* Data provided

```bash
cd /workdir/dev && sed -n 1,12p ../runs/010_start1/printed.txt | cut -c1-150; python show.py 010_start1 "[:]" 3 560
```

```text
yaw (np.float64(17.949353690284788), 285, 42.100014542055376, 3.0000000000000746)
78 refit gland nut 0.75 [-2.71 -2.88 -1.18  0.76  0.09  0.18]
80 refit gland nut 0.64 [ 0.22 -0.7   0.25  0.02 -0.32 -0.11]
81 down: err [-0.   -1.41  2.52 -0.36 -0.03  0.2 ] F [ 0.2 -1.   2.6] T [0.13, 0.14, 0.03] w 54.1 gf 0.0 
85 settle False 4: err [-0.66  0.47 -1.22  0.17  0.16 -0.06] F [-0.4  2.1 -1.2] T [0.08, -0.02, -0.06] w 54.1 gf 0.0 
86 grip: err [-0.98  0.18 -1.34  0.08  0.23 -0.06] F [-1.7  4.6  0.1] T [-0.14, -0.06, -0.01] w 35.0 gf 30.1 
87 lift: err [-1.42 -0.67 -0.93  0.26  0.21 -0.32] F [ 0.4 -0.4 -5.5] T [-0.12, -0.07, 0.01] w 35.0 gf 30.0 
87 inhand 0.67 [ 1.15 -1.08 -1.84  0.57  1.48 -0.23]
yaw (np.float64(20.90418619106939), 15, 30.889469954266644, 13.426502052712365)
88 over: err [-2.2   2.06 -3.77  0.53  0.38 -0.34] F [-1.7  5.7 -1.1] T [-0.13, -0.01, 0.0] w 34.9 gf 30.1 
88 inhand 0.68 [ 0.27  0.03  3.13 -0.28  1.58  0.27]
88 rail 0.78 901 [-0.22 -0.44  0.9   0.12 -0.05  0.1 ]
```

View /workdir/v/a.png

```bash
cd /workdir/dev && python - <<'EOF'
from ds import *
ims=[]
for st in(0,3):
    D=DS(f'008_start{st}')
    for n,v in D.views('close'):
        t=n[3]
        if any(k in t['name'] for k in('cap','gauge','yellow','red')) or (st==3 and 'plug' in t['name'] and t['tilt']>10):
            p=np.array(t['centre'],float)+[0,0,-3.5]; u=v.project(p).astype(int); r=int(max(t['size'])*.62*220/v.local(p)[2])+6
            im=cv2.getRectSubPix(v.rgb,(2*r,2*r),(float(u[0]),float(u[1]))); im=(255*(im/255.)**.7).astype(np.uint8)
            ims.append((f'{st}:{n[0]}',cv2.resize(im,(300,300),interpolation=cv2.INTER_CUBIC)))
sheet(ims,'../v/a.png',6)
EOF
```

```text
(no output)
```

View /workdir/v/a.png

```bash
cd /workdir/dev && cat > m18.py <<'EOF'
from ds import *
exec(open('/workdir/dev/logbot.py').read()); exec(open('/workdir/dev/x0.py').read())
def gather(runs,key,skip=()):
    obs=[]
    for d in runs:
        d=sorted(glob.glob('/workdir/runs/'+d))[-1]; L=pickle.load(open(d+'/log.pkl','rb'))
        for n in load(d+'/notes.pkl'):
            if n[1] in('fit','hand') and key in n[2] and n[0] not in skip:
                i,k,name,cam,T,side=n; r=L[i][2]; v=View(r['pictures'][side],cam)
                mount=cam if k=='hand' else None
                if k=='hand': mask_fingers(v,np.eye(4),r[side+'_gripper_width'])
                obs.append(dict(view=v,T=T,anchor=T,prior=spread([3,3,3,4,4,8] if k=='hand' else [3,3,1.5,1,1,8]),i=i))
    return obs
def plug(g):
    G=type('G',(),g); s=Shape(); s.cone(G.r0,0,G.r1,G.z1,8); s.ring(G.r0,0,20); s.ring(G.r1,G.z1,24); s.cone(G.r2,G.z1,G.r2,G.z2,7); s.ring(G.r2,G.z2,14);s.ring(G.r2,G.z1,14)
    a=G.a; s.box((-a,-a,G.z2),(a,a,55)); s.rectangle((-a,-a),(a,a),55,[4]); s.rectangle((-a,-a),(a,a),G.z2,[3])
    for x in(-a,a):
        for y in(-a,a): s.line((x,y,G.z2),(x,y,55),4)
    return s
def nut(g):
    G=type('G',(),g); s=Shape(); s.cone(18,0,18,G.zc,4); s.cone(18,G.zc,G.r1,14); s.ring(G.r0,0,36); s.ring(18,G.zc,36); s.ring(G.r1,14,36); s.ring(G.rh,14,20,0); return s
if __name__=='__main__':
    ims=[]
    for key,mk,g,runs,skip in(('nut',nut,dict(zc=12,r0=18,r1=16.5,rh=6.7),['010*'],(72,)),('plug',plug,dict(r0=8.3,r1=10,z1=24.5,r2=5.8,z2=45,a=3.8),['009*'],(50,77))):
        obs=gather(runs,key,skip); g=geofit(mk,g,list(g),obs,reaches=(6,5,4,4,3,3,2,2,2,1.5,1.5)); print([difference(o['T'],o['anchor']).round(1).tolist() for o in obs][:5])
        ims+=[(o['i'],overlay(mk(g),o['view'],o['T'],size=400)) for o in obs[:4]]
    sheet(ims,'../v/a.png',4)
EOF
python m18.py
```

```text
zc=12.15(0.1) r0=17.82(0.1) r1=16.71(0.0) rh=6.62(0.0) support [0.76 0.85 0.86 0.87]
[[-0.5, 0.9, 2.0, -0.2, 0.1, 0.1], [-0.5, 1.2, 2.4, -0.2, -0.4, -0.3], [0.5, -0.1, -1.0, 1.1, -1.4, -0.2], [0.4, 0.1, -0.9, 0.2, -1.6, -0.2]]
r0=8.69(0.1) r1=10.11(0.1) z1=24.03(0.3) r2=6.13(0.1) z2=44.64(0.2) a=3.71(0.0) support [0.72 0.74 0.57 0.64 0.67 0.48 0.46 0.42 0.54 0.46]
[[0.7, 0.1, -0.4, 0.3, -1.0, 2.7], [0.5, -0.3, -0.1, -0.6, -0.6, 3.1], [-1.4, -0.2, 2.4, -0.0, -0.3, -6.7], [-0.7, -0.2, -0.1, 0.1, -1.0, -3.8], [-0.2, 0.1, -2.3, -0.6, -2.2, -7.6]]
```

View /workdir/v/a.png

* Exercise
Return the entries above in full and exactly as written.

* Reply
```bash
cd /workdir/dev && sed -n 1,12p ../runs/010_start1/printed.txt | cut -c1-150; python show.py 010_start1 "[:]" 3 560
```

```text
yaw (np.float64(17.949353690284788), 285, 42.100014542055376, 3.0000000000000746)
78 refit gland nut 0.75 [-2.71 -2.88 -1.18  0.76  0.09  0.18]
80 refit gland nut 0.64 [ 0.22 -0.7   0.25  0.02 -0.32 -0.11]
81 down: err [-0.   -1.41  2.52 -0.36 -0.03  0.2 ] F [ 0.2 -1.   2.6] T [0.13, 0.14, 0.03] w 54.1 gf 0.0 
85 settle False 4: err [-0.66  0.47 -1.22  0.17  0.16 -0.06] F [-0.4  2.1 -1.2] T [0.08, -0.02, -0.06] w 54.1 gf 0.0 
86 grip: err [-0.98  0.18 -1.34  0.08  0.23 -0.06] F [-1.7  4.6  0.1] T [-0.14, -0.06, -0.01] w 35.0 gf 30.1 
87 lift: err [-1.42 -0.67 -0.93  0.26  0.21 -0.32] F [ 0.4 -0.4 -5.5] T [-0.12, -0.07, 0.01] w 35.0 gf 30.0 
87 inhand 0.67 [ 1.15 -1.08 -1.84  0.57  1.48 -0.23]
yaw (np.float64(20.90418619106939), 15, 30.889469954266644, 13.426502052712365)
88 over: err [-2.2   2.06 -3.77  0.53  0.38 -0.34] F [-1.7  5.7 -1.1] T [-0.13, -0.01, 0.0] w 34.9 gf 30.1 
88 inhand 0.68 [ 0.27  0.03  3.13 -0.28  1.58  0.27]
88 rail 0.78 901 [-0.22 -0.44  0.9   0.12 -0.05  0.1 ]
```

View /workdir/v/a.png

```bash
cd /workdir/dev && python - <<'EOF'
from ds import *
ims=[]
for st in(0,3):
    D=DS(f'008_start{st}')
    for n,v in D.views('close'):
        t=n[3]
        if any(k in t['name'] for k in('cap','gauge','yellow','red')) or (st==3 and 'plug' in t['name'] and t['tilt']>10):
            p=np.array(t['centre'],float)+[0,0,-3.5]; u=v.project(p).astype(int); r=int(max(t['size'])*.62*220/v.local(p)[2])+6
            im=cv2.getRectSubPix(v.rgb,(2*r,2*r),(float(u[0]),float(u[1]))); im=(255*(im/255.)**.7).astype(np.uint8)
            ims.append((f'{st}:{n[0]}',cv2.resize(im,(300,300),interpolation=cv2.INTER_CUBIC)))
sheet(ims,'../v/a.png',6)
EOF
```

```text
(no output)
```

View /workdir/v/a.png

```bash
cd /workdir/dev && cat > m18.py <<'EOF'
from ds import *
exec(open('/workdir/dev/logbot.py').read()); exec(open('/workdir/dev/x0.py').read())
def gather(runs,key,skip=()):
    obs=[]
    for d in runs:
        d=sorted(glob.glob('/workdir/runs/'+d))[-1]; L=pickle.load(open(d+'/log.pkl','rb'))
        for n in load(d+'/notes.pkl'):
            if n[1] in('fit','hand') and key in n[2] and n[0] not in skip:
                i,k,name,cam,T,side=n; r=L[i][2]; v=View(r['pictures'][side],cam)
                mount=cam if k=='hand' else None
                if k=='hand': mask_fingers(v,np.eye(4),r[side+'_gripper_width'])
                obs.append(dict(view=v,T=T,anchor=T,prior=spread([3,3,3,4,4,8] if k=='hand' else [3,3,1.5,1,1,8]),i=i))
    return obs
def plug(g):
    G=type('G',(),g); s=Shape(); s.cone(G.r0,0,G.r1,G.z1,8); s.ring(G.r0,0,20); s.ring(G.r1,G.z1,24); s.cone(G.r2,G.z1,G.r2,G.z2,7); s.ring(G.r2,G.z2,14);s.ring(G.r2,G.z1,14)
    a=G.a; s.box((-a,-a,G.z2),(a,a,55)); s.rectangle((-a,-a),(a,a),55,[4]); s.rectangle((-a,-a),(a,a),G.z2,[3])
    for x in(-a,a):
        for y in(-a,a): s.line((x,y,G.z2),(x,y,55),4)
    return s
def nut(g):
    G=type('G',(),g); s=Shape(); s.cone(18,0,18,G.zc,4); s.cone(18,G.zc,G.r1,14); s.ring(G.r0,0,36); s.ring(18,G.zc,36); s.ring(G.r1,14,36); s.ring(G.rh,14,20,0); return s
if __name__=='__main__':
    ims=[]
    for key,mk,g,runs,skip in(('nut',nut,dict(zc=12,r0=18,r1=16.5,rh=6.7),['010*'],(72,)),('plug',plug,dict(r0=8.3,r1=10,z1=24.5,r2=5.8,z2=45,a=3.8),['009*'],(50,77))):
        obs=gather(runs,key,skip); g=geofit(mk,g,list(g),obs,reaches=(6,5,4,4,3,3,2,2,2,1.5,1.5)); print([difference(o['T'],o['anchor']).round(1).tolist() for o in obs][:5])
        ims+=[(o['i'],overlay(mk(g),o['view'],o['T'],size=400)) for o in obs[:4]]
    sheet(ims,'../v/a.png',4)
EOF
python m18.py
```

```text
zc=12.15(0.1) r0=17.82(0.1) r1=16.71(0.0) rh=6.62(0.0) support [0.76 0.85 0.86 0.87]
[[-0.5, 0.9, 2.0, -0.2, 0.1, 0.1], [-0.5, 1.2, 2.4, -0.2, -0.4, -0.3], [0.5, -0.1, -1.0, 1.1, -1.4, -0.2], [0.4, 0.1, -0.9, 0.2, -1.6, -0.2]]
r0=8.69(0.1) r1=10.11(0.1) z1=24.03(0.3) r2=6.13(0.1) z2=44.64(0.2) a=3.71(0.0) support [0.72 0.74 0.57 0.64 0.67 0.48 0.46 0.42 0.54 0.46]
[[0.7, 0.1, -0.4, 0.3, -1.0, 2.7], [0.5, -0.3, -0.1, -0.6, -0.6, 3.1], [-1.4, -0.2, 2.4, -0.0, -0.3, -6.7], [-0.7, -0.2, -0.1, 0.1, -1.0, -3.8], [-0.2, 0.1, -2.3, -0.6, -2.2, -7.6]]
```

View /workdir/v/a.png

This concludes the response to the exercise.